The heat treatment processes for Maraging 350 Steel involve solution treatment followed by aging. These processes lead to a fine distribution of intermetallic compounds, significantly enhancing the material's strength and toughness.

Typical Applications and End Uses

Industry/Sector	Specific Application Example	Key Steel Properties Utilized in this Application	Reason for Selection (Brief)
Aerospace	Aircraft components	High strength, low weight	Critical for performance
Tooling	Molds and dies	Toughness, wear resistance	Durability in harsh conditions
Automotive	High-performance parts	Strength, ductility	Safety and performance

Other applications include:
- Sports Equipment: Used in high-performance gear due to its strength-to-weight ratio.
- Military: Components in defense systems where reliability is paramount.

Maraging 350 Steel is chosen for applications requiring exceptional strength and toughness, particularly where weight savings are essential, such as in aerospace and high-performance automotive components.

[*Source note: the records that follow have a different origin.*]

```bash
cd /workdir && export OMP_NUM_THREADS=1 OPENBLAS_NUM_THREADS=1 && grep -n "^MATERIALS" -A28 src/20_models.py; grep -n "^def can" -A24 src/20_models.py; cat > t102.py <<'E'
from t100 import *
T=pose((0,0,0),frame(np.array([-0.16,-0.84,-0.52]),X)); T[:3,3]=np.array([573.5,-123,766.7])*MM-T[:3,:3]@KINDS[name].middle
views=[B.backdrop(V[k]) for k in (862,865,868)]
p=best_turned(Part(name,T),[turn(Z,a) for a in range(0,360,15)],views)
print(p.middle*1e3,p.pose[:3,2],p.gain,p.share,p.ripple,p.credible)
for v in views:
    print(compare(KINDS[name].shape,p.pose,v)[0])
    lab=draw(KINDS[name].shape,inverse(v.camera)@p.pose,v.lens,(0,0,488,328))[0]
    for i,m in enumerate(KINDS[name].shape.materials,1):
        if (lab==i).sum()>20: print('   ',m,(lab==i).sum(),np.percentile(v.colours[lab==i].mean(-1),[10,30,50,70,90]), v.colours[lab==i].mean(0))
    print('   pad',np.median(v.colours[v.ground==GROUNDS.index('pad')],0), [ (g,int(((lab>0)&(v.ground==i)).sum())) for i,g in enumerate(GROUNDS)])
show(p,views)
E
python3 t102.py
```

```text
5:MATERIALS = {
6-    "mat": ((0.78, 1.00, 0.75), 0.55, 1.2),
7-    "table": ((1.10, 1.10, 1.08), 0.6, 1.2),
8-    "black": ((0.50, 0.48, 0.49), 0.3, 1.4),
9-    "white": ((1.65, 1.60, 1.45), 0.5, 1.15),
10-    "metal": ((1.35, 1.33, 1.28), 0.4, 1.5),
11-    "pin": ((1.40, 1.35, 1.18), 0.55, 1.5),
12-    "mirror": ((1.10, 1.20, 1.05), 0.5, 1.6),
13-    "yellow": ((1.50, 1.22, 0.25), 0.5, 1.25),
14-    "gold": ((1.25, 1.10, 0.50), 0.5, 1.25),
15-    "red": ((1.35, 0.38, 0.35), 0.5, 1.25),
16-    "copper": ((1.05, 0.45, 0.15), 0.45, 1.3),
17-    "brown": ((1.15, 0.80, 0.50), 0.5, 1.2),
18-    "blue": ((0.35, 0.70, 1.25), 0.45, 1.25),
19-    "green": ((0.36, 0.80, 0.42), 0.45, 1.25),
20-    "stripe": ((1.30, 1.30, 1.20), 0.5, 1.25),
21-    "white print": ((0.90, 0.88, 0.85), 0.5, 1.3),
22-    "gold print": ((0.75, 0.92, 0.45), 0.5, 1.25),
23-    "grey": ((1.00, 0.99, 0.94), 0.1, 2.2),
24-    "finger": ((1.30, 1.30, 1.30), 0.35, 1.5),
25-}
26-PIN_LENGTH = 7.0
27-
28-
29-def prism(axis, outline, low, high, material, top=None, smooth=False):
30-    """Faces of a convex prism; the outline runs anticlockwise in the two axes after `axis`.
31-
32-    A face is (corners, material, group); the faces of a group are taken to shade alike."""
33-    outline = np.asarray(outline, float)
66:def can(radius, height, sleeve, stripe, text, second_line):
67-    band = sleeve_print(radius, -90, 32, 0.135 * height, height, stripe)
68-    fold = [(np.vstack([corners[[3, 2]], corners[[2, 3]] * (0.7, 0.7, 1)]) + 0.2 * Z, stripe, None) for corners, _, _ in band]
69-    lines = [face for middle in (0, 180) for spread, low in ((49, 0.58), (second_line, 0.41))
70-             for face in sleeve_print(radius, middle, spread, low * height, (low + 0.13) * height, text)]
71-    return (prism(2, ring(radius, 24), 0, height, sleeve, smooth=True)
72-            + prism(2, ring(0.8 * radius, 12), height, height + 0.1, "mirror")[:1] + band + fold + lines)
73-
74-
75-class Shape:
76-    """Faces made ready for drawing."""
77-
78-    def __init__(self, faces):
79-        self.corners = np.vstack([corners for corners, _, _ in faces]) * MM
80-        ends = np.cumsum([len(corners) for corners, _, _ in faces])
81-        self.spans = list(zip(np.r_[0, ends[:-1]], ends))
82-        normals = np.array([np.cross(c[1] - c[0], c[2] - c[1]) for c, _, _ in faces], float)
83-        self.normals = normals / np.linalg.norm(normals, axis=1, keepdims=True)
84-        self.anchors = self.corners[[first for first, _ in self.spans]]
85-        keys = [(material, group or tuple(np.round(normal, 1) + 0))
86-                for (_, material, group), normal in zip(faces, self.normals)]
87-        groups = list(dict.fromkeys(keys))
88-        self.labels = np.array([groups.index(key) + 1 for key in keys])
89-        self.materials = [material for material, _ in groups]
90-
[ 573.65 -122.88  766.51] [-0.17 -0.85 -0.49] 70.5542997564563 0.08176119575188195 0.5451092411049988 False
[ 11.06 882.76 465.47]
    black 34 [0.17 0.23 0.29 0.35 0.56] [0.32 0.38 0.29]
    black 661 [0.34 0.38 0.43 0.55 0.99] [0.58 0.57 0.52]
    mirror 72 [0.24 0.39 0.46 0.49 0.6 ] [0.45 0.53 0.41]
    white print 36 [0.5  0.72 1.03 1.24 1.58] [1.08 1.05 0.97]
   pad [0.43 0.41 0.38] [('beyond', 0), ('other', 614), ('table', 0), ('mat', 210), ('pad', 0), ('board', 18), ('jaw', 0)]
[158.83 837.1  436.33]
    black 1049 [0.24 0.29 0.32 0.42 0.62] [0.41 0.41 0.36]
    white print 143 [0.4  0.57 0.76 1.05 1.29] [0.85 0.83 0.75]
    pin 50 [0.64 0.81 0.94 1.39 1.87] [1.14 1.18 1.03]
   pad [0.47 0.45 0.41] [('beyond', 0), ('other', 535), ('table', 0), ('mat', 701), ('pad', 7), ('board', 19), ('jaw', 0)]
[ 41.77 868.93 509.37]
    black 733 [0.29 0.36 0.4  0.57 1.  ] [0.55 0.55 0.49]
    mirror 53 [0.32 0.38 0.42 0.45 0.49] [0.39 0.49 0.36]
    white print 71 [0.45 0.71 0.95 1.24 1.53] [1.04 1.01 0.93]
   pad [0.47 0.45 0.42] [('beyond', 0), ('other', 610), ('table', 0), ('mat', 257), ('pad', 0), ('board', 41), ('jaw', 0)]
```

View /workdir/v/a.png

Important Considerations, Selection Criteria, and Further Insights

Feature/Property	Maraging 350 Steel	AISI 4340 Steel	304 Stainless Steel	Brief Pro/Con or Trade-off Note
Key Mechanical Property	High strength	Good toughness	Moderate strength	C350 excels in strength
Key Corrosion Aspect	Fair	Poor	Excellent	C350 less suitable for corrosive environments
Weldability	Good	Fair	Excellent	C350 requires pre/post treatment
Machinability	Moderate	Good	Excellent	C350 needs carbide tooling
Formability	Good	Fair	Excellent	C350 requires larger bend radii
Approx. Relative Cost	High	Moderate	Moderate	C350 is more expensive
Typical Availability	Moderate	High	High	C350 less common

When selecting Maraging 350 Steel, considerations include its high cost and moderate availability compared to more common grades like AISI 4340 or 304 stainless steel. However, its unique properties make it invaluable for applications where performance is critical.

In summary, Maraging 350 Steel stands out for its exceptional mechanical properties, making it a preferred choice in high-performance applications. Its unique combination of strength, toughness, and weldability, along with its specific heat treatment requirements, positions it as a material of choice for engineers and designers in demanding industries.